Melati menunjukkan pesan Atlas padanya membuat Anya menaikkan sebelah alisnya. Jujur, itu membuatnya kesal. Setelah pulang tanpa berterima kasih, tak muncul di kantor, sekarang dia juga dibuat tak bisa menemui Atlas. Padahal, ada banyak hal yang harusnya diselesaikan pagi ini. Hah, Anya menjadi sangat kesal.

"Bu boss, kamu terlihat lebih seram daripada aku sekarang," tegur Melati membuat Anya segera sadar dan mencoba memperbaiki ekspresinya.

"Bagaimana?"

"Ya, kurasa itu lebih baik meskipun tak sebagus senyum iklan pasta gigi."

Anya tergelak pelan. Lelucon yang sulit ditolak. Apalagi baginya yang selera humornya anjlok.

"Tenanglah bu boss. Kurasa boss sedang tidak mood saja. Aku pergi dulu. Nanti akan aku hubungi lagi."

Anya hanya mengangguk.

Melati mengambil tasnya lalu pergi. Dia tak berdandan atau semacamnya. Itu adalah hal yang lumrah. Bagaimanapun Atlas hanya membutuhkan otak dan kemampuannya. Hal seperti penampilan adalah nomer kesekian. Walau kadang hal itu mengkhawatirkan, tapi apa boleh buat. Atlas sendiri yang memilih orang-orang yang bekerja di dekatnya. Jadi, tak ada yang perlu diperdebatkan karena apa yang Atlas katakan adalah sesuatu yang mutlak.

Atlas mungkin bukan kekasih yang baik bagi para kekasihnya, tapi dia tetaplah seorang boss dan pemimpin yang tak bisa diabaikan. Pesona dan auranya sebagai pemimpin perusahaan sangat luar biasa. Walau dia terkadang terkesan seperti guru killer di sekolah yang ditakuti oleh para murid, dia memiliki aura lembut kadang-kadang.

Anya menghela napas panjang lalu fokus ke komputernya. Sepertinya yang Melati katakan tadi. Mungkin Atlas sedang tidak mood sehingga dia melakukan hal ini. Namun, tiga hari berikutnya, Atlas masih tak muncul di kantor. Pria itu bahkan tak pulang ke rumahnya. Segala usaha Anya untuk menemuinya ditolak dan diblokir. Bahkan, ponsel Atlas tak bisa dihubungi.

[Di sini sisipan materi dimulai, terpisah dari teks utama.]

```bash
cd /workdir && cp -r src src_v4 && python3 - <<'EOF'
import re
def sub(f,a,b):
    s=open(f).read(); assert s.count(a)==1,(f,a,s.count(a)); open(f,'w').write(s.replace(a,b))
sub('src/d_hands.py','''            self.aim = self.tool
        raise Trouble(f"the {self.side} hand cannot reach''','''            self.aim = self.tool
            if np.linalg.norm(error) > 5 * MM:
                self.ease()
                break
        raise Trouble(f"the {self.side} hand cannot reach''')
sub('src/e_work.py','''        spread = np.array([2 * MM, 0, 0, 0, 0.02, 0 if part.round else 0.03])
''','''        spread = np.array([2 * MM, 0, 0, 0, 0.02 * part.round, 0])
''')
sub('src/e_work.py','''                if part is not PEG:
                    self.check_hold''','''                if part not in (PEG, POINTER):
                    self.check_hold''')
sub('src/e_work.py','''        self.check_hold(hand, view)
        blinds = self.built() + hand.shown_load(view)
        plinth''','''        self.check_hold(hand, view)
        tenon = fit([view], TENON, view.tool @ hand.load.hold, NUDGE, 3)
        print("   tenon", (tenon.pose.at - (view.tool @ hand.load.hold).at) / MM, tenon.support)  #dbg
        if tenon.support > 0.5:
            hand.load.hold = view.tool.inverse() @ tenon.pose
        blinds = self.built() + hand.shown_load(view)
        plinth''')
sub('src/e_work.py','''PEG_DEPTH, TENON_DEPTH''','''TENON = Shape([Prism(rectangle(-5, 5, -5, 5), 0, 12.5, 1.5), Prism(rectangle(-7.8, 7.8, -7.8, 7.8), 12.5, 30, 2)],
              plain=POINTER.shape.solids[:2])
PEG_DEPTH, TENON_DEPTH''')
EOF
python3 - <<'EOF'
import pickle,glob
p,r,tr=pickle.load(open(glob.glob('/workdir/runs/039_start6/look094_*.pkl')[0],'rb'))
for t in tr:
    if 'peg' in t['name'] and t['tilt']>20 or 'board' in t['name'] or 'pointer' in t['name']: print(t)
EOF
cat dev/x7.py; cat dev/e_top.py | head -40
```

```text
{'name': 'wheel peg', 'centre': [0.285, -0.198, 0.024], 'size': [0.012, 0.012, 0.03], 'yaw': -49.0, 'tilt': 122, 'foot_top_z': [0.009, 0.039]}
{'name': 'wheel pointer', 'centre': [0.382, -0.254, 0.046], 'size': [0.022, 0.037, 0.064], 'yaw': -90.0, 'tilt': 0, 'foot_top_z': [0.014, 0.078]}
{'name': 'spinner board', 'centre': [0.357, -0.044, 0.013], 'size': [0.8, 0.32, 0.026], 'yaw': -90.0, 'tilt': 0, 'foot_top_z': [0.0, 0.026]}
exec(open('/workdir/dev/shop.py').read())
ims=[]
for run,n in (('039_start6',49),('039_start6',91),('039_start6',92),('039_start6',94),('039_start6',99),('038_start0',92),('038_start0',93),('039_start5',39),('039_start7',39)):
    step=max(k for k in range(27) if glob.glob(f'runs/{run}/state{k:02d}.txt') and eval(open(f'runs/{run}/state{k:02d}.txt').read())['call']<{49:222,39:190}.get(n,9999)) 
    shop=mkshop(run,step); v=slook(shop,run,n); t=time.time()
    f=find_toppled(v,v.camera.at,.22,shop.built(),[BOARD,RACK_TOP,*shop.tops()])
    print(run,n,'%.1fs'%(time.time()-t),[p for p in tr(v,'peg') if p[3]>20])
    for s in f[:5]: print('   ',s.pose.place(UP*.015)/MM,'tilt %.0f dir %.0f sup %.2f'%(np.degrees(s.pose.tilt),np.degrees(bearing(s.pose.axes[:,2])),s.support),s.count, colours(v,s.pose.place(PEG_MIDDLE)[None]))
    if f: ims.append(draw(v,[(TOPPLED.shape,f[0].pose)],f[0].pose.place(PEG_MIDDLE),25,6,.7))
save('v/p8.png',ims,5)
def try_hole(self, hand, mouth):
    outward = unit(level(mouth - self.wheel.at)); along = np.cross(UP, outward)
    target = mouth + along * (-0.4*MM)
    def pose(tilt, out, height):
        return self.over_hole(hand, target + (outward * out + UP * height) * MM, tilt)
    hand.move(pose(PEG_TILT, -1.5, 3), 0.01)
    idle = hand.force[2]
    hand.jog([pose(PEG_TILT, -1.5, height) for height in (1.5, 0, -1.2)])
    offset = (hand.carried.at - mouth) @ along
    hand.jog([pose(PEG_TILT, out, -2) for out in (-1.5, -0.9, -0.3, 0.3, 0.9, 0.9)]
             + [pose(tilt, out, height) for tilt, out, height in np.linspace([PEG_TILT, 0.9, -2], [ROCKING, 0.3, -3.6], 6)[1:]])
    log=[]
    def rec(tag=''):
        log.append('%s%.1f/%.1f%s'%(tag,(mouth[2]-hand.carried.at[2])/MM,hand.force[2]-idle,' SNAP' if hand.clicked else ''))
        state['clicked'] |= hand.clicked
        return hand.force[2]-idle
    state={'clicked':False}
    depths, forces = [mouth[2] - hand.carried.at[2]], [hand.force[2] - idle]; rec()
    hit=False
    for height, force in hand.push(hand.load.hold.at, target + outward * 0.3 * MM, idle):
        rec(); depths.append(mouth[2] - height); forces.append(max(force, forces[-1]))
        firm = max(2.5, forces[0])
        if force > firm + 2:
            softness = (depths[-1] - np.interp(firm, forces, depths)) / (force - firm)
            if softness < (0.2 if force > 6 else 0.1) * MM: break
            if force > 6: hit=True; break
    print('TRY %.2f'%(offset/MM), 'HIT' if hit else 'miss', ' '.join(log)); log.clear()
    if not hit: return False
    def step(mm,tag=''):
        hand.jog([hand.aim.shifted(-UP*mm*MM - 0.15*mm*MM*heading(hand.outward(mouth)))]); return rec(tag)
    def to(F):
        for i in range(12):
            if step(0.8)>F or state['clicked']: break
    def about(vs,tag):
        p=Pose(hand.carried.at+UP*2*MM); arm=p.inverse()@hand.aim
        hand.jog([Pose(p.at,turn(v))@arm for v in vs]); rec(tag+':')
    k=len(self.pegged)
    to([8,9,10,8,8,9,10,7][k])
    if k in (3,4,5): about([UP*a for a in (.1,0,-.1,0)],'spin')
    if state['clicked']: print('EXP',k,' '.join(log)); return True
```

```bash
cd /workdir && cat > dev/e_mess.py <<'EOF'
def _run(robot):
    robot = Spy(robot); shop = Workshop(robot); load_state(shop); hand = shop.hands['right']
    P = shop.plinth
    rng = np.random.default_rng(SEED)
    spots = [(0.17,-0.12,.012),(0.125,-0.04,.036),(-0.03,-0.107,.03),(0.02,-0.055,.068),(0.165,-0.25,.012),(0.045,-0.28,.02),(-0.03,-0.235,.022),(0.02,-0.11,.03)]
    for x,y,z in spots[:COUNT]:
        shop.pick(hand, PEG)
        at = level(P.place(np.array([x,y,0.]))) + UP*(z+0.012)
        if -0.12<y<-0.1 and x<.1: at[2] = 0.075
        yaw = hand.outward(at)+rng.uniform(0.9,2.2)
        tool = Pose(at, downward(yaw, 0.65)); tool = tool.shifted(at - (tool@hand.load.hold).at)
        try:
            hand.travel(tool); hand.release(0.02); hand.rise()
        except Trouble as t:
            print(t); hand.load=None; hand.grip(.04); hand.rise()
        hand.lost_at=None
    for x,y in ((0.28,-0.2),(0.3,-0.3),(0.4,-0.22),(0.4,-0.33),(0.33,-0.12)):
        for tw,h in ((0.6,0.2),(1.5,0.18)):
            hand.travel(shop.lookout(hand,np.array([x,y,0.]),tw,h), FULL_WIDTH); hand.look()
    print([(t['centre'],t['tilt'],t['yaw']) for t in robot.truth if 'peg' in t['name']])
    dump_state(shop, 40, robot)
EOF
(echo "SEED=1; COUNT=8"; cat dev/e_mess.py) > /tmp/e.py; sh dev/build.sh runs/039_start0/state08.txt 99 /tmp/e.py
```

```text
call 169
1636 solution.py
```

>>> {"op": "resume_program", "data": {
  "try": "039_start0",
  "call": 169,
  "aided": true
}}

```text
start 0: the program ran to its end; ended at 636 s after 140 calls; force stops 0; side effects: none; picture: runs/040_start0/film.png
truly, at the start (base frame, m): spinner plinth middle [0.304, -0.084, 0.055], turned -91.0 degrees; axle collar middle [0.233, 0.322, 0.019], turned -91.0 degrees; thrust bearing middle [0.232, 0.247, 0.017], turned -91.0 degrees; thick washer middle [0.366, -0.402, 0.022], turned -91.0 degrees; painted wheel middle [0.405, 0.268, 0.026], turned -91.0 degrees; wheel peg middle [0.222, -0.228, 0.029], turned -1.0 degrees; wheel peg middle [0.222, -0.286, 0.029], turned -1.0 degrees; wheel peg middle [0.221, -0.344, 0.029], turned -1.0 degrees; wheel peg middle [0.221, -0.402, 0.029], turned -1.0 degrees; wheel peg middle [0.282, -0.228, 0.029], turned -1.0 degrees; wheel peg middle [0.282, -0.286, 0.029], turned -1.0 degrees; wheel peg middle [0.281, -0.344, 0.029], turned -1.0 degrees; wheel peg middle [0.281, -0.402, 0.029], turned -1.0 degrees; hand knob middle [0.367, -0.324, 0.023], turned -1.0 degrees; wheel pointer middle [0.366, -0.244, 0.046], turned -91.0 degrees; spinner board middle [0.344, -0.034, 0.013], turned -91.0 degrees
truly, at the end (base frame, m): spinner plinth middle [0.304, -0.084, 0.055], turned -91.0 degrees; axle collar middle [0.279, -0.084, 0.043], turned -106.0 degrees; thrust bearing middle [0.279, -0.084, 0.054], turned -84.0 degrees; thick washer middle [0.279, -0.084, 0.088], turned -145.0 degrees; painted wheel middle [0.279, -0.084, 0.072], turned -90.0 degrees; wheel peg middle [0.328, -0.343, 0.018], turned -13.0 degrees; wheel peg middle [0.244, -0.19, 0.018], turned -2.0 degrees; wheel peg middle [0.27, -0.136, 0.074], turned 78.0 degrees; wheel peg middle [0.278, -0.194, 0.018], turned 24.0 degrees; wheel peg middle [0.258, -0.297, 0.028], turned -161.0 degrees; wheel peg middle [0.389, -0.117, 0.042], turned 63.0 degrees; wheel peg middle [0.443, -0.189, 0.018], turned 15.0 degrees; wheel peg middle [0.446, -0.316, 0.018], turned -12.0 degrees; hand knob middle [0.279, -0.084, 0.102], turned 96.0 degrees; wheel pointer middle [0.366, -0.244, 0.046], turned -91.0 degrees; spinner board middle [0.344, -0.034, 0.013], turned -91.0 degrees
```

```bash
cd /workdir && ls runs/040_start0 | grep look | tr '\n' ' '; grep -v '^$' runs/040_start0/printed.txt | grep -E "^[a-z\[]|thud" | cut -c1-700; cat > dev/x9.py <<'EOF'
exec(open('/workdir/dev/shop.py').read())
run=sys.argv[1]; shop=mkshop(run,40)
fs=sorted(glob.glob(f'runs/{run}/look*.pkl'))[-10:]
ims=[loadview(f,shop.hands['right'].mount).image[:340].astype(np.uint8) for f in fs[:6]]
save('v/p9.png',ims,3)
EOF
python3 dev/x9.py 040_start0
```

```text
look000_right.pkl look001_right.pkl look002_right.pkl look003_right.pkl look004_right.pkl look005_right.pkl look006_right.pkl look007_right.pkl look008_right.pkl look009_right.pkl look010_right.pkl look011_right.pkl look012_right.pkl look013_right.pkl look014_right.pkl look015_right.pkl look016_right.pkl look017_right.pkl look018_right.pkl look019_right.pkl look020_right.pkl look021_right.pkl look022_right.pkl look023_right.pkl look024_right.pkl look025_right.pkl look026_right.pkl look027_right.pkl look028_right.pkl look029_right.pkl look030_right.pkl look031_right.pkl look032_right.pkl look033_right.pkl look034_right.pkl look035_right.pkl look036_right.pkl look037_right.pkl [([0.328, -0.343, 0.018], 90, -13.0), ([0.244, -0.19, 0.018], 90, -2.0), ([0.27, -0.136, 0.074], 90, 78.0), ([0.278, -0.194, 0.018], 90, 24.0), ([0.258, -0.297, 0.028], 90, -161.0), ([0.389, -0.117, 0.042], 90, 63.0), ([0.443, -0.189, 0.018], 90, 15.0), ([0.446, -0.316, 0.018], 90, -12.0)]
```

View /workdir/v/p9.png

Atlas terkesan menghindari Anya. Walau enggan mengakuinya, tapi itulah yang sebenarnya terjadi. Tidak ada kesalahpahaman, Atlas sama sekali tak mau menemuinya. Tadi, dia meminta bantuan Melati untuk mengetahui lokasi terkini dari Atlas, tetapi saat dia sampai di sana, Atlas telah menghilang.

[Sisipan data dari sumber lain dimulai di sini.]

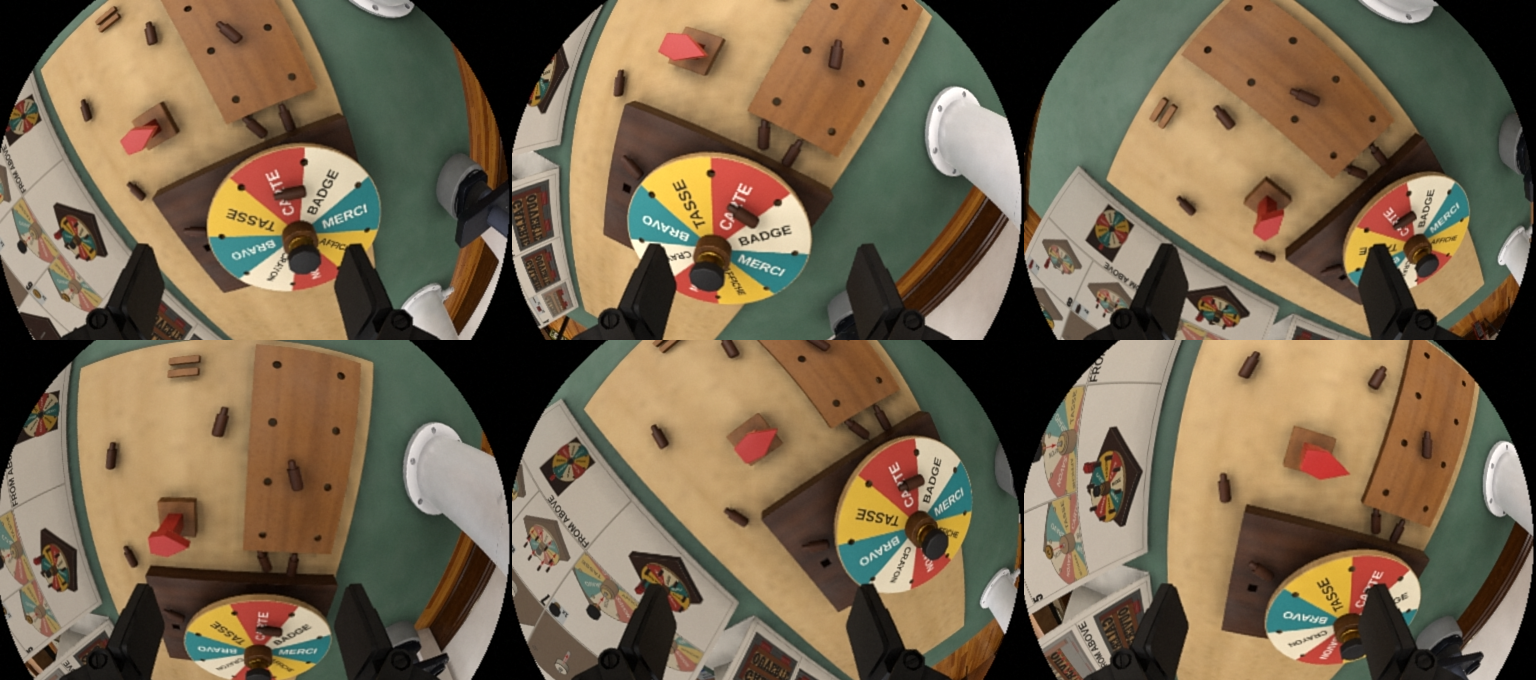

Anya tak mau mengutuk Atlas, tapi bossnya sama sekali tak tahu batas lelucon dan bukan. Berkat sikap itu, di kantor beredar rumor kalau dirinya akan segera dipecat dan boss akan membuka lamaran kerja baru untuk posisi sekretaris pribadi. Berkat itu, banyak orang mencoba memantaskan diri atau mengajukan keponakan atau kerabatnya untuk menggantikan Anya.

"Sialan. Apa ini yang didisebut sebagai tanggungjawab? Memecatku karena aku menggotongmu ke rumahmu saat kamu mabuk?" Anya mengepalkan tangan kuat-kuat. Dia kesal kuadrat.

Dia bertekad kuat, apa pun dan bagaimanapun caranya, dia harus menghentikan sikap kekanak-kanakan Atlas dan menyingkirkan rumor konyol yang sekarang beredar. Dia tak ingin kehilangan pekerjaan ini. Apalagi untuk berada di posisi ini, dia sampai kehilangan pekerjaan impiannya sebagai manager.

"Aku harus bertemu dan bicara dengannya secepatnya," gumamnya dengan semangat menyala.